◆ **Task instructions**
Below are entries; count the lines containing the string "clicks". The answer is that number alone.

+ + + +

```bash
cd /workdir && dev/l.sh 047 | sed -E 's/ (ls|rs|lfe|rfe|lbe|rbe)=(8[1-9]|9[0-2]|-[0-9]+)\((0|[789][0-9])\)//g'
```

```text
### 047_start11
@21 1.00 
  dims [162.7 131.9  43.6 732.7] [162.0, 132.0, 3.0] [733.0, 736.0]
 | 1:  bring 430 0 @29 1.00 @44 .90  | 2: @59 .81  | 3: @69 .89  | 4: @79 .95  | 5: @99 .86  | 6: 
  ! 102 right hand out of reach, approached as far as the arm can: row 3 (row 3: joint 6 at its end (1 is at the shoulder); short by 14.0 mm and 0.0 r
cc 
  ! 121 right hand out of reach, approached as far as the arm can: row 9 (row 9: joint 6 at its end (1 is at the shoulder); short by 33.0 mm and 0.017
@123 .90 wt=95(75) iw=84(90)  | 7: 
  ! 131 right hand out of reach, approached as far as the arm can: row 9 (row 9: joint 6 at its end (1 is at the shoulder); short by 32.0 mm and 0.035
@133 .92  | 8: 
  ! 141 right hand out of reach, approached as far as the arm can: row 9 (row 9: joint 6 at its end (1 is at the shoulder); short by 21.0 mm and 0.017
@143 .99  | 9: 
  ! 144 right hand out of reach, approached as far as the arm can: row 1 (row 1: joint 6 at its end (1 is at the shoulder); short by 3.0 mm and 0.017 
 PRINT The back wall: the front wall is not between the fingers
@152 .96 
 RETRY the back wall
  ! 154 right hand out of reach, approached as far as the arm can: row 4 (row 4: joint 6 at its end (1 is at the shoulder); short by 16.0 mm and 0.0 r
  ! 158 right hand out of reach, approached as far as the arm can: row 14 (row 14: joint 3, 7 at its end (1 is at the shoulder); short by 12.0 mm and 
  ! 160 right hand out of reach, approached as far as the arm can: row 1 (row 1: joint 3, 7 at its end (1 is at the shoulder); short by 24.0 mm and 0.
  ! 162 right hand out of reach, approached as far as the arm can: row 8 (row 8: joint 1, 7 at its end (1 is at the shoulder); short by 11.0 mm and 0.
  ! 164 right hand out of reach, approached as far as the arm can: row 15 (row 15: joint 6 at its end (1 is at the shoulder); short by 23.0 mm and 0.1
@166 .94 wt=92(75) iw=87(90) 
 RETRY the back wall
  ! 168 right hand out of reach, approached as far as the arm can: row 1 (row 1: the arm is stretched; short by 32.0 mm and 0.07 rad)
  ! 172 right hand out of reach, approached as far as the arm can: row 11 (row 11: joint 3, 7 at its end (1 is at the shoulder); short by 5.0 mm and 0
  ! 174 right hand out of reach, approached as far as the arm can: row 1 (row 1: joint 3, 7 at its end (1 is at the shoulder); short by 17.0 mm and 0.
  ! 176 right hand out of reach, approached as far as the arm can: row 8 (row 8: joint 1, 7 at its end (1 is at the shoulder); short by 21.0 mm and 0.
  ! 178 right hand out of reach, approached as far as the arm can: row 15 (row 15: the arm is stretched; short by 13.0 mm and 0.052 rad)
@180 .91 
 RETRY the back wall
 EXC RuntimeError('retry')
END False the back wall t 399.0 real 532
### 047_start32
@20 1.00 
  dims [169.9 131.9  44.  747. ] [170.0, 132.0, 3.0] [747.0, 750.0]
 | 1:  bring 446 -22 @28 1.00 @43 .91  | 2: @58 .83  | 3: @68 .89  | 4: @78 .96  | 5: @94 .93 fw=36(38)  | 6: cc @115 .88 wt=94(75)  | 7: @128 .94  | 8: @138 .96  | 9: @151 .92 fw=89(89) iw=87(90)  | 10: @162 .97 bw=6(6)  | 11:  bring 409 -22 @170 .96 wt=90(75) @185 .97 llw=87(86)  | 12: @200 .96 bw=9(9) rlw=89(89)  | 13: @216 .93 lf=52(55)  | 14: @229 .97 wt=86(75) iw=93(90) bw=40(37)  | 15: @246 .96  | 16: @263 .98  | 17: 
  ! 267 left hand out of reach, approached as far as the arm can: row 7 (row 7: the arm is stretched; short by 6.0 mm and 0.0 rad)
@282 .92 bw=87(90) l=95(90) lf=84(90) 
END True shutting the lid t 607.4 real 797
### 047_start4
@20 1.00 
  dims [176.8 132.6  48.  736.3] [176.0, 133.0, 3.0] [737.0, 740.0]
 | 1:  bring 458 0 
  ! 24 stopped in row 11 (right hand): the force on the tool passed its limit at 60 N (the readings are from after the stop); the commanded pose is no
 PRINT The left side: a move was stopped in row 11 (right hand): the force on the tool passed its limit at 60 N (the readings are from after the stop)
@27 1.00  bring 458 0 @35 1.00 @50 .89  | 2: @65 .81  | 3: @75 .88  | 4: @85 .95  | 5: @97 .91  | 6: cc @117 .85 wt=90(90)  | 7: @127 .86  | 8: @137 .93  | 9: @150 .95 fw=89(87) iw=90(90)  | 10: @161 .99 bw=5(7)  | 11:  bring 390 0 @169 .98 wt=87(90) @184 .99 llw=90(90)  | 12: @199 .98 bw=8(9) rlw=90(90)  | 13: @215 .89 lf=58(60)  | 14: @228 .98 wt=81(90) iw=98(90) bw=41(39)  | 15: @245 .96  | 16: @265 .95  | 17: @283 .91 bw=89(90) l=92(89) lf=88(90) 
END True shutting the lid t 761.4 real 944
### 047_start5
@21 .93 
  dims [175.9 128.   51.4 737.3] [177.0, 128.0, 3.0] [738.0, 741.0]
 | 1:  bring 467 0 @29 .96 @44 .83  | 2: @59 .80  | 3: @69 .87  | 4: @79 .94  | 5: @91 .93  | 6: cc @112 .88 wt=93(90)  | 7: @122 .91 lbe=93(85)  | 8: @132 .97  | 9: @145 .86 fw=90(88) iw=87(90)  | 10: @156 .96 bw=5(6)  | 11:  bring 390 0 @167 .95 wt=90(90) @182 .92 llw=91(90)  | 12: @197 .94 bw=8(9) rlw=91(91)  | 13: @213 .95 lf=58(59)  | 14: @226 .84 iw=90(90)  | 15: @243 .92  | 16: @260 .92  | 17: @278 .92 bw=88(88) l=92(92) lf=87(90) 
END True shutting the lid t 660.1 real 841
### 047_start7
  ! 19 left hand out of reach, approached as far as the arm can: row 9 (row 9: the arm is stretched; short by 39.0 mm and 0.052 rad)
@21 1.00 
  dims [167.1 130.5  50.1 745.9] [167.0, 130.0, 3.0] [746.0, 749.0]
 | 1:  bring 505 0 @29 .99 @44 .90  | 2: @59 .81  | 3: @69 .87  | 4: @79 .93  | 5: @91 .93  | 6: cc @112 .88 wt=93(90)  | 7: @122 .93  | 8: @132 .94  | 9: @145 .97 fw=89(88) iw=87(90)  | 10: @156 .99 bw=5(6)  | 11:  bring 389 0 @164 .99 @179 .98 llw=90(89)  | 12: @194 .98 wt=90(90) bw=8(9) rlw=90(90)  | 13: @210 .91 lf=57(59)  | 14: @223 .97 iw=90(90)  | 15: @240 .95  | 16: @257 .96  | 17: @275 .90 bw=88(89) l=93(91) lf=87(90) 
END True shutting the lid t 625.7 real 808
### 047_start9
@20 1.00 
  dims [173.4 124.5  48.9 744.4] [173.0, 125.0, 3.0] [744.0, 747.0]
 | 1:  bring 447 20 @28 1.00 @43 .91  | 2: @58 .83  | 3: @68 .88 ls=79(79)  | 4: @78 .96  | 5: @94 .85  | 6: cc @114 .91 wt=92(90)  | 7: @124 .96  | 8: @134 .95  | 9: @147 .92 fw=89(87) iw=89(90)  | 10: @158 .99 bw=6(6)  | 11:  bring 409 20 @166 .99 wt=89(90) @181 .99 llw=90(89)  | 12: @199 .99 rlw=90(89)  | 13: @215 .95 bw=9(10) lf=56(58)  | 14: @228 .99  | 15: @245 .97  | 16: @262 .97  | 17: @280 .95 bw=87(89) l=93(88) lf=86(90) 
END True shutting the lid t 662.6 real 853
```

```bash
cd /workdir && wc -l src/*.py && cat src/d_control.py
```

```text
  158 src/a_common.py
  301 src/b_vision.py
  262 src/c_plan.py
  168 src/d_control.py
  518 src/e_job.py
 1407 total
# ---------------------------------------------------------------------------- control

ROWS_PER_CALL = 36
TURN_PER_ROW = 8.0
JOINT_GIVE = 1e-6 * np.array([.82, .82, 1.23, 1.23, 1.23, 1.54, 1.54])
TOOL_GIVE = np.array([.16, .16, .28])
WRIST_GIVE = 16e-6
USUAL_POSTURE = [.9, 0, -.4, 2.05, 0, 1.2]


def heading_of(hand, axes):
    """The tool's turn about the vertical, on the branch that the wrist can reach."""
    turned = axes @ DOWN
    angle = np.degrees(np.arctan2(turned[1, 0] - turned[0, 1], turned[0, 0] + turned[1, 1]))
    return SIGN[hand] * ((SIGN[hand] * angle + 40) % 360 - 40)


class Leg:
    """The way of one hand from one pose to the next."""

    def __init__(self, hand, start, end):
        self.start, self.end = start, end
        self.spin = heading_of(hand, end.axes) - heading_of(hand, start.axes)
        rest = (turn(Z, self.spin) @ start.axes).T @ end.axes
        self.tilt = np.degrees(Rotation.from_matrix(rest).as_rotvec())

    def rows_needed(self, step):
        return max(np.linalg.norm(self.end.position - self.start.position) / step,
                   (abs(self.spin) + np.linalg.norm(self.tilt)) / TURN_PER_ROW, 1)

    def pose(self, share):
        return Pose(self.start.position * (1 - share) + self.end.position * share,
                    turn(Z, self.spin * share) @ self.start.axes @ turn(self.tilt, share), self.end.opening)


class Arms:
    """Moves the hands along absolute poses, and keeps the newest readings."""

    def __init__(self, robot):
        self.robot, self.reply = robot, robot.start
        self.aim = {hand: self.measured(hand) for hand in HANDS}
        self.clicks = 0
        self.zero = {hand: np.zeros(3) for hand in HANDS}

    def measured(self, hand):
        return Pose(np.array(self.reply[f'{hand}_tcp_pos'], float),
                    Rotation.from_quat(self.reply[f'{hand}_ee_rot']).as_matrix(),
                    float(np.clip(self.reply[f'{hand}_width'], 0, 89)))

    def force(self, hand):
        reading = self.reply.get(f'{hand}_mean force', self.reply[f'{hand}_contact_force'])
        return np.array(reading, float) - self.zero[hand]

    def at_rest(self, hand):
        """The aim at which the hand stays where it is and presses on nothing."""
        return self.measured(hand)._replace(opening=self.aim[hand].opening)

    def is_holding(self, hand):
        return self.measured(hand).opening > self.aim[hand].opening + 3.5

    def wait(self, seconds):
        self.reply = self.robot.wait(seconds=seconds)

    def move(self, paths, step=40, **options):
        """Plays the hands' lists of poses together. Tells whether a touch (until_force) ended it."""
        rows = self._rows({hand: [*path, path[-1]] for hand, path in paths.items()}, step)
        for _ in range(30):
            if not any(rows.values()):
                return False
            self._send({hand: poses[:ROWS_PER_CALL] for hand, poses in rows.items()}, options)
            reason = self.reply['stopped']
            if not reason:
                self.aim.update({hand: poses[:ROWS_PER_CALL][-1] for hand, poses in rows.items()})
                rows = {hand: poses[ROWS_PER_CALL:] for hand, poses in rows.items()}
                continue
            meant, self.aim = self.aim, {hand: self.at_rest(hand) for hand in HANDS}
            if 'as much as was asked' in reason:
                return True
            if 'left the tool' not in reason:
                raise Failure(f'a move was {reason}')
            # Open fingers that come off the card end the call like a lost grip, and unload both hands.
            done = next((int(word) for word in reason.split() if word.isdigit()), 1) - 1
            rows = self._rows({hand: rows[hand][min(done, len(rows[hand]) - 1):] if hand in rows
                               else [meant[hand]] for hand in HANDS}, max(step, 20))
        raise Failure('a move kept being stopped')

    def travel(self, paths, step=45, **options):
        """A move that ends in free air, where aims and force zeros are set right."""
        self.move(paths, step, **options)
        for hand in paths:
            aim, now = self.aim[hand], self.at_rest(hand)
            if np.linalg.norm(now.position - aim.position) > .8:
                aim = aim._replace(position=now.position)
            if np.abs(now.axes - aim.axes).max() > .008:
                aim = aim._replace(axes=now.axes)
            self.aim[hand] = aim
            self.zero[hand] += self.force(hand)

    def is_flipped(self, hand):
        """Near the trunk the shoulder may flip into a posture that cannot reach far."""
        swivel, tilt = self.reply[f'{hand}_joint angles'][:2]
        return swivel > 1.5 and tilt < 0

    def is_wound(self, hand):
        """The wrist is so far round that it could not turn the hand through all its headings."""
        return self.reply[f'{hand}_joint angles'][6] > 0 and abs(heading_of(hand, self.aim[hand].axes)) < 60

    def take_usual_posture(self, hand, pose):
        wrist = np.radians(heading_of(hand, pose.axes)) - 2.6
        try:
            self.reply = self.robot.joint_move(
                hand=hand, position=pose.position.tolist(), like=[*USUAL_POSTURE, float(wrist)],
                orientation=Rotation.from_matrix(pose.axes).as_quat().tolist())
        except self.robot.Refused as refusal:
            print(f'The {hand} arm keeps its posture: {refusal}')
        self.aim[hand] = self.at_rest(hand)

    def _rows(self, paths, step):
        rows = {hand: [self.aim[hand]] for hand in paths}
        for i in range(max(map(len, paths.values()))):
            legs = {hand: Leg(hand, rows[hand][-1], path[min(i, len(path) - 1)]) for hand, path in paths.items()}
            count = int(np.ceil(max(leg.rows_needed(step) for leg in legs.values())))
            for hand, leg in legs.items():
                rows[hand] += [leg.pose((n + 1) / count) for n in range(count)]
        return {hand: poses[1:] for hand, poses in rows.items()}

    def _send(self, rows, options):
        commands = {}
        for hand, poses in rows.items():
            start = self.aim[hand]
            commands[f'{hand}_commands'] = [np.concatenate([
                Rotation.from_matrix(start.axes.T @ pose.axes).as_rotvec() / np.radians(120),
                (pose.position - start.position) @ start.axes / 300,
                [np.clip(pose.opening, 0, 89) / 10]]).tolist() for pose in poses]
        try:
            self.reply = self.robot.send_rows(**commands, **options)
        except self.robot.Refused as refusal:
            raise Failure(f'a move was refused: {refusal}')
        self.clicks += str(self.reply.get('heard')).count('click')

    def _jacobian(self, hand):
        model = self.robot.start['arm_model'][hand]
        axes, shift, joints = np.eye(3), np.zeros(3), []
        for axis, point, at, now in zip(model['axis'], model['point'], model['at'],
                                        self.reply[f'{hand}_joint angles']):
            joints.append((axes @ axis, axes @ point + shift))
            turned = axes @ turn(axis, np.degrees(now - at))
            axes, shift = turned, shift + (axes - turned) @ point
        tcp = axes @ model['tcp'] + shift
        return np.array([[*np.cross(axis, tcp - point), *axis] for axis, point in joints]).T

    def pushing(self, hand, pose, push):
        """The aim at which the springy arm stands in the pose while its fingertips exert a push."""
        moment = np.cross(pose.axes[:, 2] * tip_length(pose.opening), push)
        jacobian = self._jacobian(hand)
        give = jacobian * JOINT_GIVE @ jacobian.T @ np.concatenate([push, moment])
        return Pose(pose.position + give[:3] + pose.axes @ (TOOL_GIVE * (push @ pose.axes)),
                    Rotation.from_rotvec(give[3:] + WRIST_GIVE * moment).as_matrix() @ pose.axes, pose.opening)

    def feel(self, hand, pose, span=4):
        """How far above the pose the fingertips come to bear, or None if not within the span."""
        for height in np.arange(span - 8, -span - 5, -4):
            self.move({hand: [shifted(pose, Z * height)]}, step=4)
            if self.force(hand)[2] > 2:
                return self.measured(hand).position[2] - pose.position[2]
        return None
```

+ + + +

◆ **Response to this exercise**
2